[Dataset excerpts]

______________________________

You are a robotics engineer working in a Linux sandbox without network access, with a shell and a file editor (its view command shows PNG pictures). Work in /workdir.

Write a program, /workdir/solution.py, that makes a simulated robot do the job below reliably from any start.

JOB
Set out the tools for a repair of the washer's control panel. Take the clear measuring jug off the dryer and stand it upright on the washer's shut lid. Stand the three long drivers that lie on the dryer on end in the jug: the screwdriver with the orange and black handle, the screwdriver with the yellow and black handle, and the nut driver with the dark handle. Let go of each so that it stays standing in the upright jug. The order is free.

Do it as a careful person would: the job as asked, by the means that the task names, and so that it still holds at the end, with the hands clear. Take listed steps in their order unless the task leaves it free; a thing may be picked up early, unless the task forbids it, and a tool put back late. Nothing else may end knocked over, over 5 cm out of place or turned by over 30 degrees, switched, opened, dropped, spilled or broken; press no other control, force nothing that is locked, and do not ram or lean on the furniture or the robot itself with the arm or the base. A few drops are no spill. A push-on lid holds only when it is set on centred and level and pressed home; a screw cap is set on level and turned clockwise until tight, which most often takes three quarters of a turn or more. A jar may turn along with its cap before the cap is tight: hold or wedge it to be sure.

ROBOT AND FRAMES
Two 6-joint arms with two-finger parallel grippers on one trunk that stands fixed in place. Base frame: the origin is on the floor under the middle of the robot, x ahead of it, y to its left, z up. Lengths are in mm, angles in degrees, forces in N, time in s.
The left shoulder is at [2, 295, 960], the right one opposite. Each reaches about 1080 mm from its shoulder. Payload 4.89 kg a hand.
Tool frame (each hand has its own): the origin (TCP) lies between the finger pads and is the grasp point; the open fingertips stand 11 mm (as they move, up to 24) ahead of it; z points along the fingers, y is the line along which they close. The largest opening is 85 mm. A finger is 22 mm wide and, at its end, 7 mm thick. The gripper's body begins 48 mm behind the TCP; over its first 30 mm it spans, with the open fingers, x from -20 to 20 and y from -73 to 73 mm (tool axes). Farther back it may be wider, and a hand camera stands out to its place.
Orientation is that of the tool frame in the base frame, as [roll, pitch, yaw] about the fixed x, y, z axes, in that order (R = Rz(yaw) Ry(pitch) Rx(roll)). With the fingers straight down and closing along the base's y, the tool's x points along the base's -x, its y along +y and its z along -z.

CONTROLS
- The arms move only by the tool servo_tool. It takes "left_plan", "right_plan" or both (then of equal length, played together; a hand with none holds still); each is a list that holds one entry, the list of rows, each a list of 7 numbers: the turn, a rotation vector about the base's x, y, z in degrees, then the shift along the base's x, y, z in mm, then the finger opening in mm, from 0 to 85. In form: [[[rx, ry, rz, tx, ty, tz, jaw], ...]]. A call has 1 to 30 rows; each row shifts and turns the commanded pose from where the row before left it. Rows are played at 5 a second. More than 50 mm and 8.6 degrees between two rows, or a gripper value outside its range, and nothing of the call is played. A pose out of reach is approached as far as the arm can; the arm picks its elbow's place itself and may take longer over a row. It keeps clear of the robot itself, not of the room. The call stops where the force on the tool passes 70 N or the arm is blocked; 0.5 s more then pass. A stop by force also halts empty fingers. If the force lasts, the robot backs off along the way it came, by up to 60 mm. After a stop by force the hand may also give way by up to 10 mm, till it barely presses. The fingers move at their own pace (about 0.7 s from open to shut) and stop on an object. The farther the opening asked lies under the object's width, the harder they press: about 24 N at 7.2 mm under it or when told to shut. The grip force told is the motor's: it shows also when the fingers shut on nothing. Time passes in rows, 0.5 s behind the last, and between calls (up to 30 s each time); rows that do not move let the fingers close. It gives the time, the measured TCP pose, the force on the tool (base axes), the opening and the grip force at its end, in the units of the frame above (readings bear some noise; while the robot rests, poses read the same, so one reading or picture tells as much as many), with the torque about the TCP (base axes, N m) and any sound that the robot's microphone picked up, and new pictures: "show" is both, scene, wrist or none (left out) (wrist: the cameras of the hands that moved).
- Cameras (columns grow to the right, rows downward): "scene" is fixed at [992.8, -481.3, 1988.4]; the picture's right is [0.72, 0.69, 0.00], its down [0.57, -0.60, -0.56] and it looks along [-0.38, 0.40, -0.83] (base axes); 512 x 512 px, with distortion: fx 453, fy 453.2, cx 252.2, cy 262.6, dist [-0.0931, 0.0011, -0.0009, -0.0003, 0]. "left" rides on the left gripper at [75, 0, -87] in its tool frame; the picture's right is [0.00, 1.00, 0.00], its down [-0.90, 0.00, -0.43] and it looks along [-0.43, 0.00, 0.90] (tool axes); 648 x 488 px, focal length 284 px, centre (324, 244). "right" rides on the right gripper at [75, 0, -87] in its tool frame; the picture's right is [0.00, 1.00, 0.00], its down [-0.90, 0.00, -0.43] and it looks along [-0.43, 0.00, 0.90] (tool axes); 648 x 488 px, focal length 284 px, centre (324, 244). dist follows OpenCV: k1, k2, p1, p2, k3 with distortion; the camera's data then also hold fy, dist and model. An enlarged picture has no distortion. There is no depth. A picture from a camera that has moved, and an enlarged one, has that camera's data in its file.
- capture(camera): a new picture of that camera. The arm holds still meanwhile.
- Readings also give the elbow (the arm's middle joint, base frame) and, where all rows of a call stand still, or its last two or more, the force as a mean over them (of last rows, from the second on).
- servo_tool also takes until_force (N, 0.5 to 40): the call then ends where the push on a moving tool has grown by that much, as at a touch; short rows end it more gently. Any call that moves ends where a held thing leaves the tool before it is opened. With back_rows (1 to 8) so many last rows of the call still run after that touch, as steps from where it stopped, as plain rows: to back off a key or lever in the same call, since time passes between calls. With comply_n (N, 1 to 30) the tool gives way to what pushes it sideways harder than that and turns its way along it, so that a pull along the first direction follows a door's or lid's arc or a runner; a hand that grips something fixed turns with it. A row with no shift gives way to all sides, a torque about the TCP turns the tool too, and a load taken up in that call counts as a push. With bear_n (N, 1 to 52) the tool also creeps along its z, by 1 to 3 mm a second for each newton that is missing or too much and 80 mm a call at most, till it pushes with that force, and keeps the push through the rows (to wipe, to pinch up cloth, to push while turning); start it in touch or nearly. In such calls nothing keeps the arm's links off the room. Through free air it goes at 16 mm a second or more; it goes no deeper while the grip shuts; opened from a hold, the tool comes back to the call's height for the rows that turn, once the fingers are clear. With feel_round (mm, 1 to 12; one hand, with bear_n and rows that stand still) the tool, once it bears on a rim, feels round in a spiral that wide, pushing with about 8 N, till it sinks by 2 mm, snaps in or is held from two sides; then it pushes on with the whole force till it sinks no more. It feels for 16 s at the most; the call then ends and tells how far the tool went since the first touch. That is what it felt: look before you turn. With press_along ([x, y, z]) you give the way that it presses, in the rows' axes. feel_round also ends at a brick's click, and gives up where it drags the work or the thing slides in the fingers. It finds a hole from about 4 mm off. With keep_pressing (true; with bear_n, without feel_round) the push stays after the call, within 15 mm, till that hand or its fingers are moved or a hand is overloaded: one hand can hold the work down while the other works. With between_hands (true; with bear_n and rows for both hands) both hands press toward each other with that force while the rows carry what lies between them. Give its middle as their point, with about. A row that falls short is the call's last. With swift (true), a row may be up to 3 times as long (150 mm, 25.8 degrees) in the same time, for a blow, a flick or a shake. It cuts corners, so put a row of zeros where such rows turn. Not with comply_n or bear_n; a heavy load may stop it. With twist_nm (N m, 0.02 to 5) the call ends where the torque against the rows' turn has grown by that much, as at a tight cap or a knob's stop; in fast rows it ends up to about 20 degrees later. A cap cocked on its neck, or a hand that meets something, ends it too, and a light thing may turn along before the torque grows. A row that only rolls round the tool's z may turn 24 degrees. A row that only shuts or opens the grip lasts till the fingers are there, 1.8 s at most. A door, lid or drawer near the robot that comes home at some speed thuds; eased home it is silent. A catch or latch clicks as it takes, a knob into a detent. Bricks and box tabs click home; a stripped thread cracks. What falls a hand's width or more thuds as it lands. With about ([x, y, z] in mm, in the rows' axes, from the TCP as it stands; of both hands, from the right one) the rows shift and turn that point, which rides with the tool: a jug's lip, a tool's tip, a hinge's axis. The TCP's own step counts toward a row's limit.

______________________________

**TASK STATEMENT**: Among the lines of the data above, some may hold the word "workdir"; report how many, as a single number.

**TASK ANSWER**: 2